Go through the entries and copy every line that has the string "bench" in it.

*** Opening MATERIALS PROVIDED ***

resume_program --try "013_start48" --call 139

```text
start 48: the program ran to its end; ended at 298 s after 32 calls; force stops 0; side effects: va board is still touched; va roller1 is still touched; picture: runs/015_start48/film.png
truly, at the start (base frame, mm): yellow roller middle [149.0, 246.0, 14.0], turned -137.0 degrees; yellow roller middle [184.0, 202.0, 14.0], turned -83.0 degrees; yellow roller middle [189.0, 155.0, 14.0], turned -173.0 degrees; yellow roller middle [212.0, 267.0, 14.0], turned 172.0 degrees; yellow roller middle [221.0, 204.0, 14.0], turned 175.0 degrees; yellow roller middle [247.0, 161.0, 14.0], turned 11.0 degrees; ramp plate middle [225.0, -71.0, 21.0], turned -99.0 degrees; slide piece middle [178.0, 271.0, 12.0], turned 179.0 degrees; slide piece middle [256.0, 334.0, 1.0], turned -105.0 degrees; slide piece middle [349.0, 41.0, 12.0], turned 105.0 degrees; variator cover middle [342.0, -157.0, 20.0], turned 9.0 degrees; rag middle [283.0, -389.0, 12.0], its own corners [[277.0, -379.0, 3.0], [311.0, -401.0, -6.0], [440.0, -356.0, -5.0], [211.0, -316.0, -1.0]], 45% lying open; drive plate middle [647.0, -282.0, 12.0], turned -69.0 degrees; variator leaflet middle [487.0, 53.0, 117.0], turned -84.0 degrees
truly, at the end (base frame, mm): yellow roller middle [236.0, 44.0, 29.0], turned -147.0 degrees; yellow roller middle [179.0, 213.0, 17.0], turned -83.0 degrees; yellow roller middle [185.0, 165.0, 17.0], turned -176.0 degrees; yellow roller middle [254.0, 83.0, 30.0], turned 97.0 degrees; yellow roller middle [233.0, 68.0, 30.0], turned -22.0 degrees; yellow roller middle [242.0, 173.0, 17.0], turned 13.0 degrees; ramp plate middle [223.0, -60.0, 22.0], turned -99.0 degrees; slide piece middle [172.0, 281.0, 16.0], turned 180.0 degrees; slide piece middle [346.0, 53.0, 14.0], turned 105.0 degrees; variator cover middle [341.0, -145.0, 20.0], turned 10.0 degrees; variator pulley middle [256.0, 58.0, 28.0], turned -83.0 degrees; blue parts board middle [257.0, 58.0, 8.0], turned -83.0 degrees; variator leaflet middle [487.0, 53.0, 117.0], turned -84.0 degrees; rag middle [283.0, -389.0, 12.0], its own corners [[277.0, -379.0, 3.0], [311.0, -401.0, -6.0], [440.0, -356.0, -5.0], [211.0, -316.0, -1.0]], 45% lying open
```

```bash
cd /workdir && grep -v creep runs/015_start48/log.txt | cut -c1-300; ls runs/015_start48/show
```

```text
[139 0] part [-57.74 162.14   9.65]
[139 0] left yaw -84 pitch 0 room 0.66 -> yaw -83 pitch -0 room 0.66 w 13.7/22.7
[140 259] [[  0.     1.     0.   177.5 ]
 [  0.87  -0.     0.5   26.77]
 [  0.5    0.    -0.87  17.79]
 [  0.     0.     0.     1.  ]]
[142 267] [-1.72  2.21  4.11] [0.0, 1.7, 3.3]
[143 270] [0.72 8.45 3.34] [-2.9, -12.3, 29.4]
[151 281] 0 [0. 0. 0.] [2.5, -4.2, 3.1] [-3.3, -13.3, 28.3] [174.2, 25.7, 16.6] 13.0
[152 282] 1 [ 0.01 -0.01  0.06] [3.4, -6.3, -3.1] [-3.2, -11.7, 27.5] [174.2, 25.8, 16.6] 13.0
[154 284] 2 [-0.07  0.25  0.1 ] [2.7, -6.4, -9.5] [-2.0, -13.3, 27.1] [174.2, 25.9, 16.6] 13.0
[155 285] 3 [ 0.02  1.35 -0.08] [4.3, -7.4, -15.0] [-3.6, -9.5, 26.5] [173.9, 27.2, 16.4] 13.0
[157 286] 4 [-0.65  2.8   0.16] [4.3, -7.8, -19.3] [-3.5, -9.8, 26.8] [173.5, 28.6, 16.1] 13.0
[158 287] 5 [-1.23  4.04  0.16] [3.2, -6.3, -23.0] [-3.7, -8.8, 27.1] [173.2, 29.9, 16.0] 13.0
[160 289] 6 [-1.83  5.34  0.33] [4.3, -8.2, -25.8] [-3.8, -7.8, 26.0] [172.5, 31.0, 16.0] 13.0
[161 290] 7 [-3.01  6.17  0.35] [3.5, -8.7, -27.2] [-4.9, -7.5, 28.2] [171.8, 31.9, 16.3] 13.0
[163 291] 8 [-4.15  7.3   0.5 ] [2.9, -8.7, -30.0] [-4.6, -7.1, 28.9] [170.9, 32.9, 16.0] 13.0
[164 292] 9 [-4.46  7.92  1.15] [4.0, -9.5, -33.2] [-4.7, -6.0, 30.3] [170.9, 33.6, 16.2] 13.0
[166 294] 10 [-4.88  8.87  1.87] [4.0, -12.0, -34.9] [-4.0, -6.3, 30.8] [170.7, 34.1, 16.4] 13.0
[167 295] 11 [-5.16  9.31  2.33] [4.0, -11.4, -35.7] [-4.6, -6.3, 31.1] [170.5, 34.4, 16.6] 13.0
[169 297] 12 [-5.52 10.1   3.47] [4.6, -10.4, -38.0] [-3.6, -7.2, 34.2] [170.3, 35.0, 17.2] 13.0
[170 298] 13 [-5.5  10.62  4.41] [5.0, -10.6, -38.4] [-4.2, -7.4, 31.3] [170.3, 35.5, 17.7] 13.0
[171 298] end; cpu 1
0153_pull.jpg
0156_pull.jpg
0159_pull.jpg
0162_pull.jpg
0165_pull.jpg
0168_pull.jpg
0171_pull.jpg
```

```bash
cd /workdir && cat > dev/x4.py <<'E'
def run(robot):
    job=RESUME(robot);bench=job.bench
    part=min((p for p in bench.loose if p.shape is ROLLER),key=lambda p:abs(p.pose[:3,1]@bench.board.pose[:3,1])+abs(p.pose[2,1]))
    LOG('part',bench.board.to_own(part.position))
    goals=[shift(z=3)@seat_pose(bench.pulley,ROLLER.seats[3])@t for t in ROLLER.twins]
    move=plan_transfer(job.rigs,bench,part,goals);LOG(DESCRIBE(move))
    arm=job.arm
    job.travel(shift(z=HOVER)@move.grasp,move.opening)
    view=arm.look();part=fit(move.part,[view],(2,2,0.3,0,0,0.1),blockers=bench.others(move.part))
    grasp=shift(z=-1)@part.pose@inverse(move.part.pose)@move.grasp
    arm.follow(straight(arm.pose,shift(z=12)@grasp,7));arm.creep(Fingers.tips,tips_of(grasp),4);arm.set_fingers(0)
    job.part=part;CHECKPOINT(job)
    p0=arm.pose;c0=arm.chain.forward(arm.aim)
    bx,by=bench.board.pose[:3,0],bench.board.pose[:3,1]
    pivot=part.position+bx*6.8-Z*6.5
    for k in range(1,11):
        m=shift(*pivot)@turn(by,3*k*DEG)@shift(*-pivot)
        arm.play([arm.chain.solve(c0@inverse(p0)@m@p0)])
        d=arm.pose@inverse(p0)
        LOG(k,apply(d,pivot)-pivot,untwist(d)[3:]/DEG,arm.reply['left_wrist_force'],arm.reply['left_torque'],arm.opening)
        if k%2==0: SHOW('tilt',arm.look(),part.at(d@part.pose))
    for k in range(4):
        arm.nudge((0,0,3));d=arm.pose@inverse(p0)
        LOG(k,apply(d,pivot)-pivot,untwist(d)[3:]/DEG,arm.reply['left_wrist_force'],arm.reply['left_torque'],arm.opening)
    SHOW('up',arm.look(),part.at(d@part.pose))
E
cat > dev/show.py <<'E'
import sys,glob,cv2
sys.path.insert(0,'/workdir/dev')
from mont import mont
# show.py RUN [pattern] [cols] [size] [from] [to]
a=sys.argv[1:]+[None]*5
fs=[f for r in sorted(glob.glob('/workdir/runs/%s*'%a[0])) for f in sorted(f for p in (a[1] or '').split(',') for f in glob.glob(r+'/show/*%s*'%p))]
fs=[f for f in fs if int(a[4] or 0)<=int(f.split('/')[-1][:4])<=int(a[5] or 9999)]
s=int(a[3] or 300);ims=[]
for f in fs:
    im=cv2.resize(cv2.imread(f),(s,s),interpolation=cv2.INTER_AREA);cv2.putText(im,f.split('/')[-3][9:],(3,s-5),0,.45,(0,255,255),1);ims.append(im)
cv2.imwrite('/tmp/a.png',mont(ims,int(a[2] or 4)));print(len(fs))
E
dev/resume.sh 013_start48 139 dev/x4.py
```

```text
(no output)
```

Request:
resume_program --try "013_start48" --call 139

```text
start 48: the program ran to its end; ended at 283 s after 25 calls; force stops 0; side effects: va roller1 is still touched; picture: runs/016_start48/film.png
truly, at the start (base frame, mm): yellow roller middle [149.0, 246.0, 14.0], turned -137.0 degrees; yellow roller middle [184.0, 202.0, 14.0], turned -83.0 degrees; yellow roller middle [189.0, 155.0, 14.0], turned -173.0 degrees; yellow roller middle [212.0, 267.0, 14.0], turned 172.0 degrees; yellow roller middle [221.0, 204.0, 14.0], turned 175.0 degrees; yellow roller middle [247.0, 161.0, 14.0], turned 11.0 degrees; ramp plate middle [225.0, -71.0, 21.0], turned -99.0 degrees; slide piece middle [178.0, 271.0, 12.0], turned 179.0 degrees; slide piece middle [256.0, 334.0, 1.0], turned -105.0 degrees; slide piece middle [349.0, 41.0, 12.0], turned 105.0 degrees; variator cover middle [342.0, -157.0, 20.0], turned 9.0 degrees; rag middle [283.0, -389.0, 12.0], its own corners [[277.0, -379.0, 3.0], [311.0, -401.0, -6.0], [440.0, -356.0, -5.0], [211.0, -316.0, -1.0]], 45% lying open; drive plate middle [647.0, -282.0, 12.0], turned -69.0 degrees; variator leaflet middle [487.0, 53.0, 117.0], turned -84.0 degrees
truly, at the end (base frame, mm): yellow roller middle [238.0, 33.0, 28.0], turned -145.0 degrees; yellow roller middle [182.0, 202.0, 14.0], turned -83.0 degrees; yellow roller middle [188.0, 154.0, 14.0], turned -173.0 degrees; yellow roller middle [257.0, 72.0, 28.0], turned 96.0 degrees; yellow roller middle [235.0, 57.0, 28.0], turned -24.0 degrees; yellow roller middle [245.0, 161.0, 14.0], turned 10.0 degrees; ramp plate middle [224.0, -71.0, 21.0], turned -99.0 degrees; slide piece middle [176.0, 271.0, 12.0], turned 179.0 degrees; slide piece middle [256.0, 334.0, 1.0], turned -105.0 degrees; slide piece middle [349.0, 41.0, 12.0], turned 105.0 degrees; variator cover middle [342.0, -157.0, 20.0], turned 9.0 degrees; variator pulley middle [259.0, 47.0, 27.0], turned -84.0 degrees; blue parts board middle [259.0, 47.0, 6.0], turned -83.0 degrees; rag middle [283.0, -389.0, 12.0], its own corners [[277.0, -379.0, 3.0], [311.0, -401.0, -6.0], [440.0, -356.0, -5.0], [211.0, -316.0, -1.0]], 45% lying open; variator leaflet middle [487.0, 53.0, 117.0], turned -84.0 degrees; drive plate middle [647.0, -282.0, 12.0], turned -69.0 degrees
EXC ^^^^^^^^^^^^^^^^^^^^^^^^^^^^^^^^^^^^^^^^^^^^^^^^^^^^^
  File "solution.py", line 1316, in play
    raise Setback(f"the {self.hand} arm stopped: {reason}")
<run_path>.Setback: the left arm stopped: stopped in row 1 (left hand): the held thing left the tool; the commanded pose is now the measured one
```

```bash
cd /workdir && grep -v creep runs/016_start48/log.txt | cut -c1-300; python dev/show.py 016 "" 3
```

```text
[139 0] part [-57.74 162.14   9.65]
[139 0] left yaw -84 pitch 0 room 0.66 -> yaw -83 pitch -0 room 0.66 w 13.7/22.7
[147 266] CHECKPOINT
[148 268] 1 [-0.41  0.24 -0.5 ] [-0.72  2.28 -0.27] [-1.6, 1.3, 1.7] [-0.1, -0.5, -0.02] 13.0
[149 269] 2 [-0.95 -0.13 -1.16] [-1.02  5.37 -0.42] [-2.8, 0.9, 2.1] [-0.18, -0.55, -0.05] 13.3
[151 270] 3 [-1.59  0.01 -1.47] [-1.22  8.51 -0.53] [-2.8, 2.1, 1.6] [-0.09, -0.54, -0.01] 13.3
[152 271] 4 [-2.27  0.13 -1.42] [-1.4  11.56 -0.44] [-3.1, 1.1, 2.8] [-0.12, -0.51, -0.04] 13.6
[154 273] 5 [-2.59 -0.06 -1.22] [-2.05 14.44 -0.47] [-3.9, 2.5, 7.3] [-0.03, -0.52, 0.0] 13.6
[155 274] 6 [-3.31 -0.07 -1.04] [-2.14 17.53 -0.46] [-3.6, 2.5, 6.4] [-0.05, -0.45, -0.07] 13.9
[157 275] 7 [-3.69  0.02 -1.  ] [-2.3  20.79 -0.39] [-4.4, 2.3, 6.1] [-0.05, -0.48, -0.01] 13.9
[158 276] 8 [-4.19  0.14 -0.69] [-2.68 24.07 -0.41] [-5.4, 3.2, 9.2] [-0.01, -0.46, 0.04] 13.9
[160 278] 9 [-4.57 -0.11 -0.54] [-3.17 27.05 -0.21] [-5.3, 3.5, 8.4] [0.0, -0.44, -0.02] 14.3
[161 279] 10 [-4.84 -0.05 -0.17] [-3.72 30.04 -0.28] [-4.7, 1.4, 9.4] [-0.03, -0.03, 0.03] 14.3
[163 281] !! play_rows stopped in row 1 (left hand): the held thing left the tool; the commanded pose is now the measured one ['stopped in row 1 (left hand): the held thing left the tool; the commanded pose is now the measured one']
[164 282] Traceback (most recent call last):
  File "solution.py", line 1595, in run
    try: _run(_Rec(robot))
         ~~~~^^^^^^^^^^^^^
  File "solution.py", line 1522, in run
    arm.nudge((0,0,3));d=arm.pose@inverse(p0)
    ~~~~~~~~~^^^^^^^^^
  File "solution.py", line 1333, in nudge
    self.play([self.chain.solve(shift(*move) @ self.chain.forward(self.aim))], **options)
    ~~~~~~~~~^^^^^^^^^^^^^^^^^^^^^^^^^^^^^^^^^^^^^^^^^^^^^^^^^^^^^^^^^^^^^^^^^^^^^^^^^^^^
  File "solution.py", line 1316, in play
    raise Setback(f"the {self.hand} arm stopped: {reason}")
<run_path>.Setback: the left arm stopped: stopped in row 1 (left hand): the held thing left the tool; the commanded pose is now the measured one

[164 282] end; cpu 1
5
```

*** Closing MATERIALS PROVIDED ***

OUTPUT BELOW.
    job=RESUME(robot);bench=job.bench
    part=min((p for p in bench.loose if p.shape is ROLLER),key=lambda p:abs(p.pose[:3,1]@bench.board.pose[:3,1])+abs(p.pose[2,1]))
    LOG('part',bench.board.to_own(part.position))
    goals=[shift(z=3)@seat_pose(bench.pulley,ROLLER.seats[3])@t for t in ROLLER.twins]
    move=plan_transfer(job.rigs,bench,part,goals);LOG(DESCRIBE(move))
    view=arm.look();part=fit(move.part,[view],(2,2,0.3,0,0,0.1),blockers=bench.others(move.part))
    bx,by=bench.board.pose[:3,0],bench.board.pose[:3,1]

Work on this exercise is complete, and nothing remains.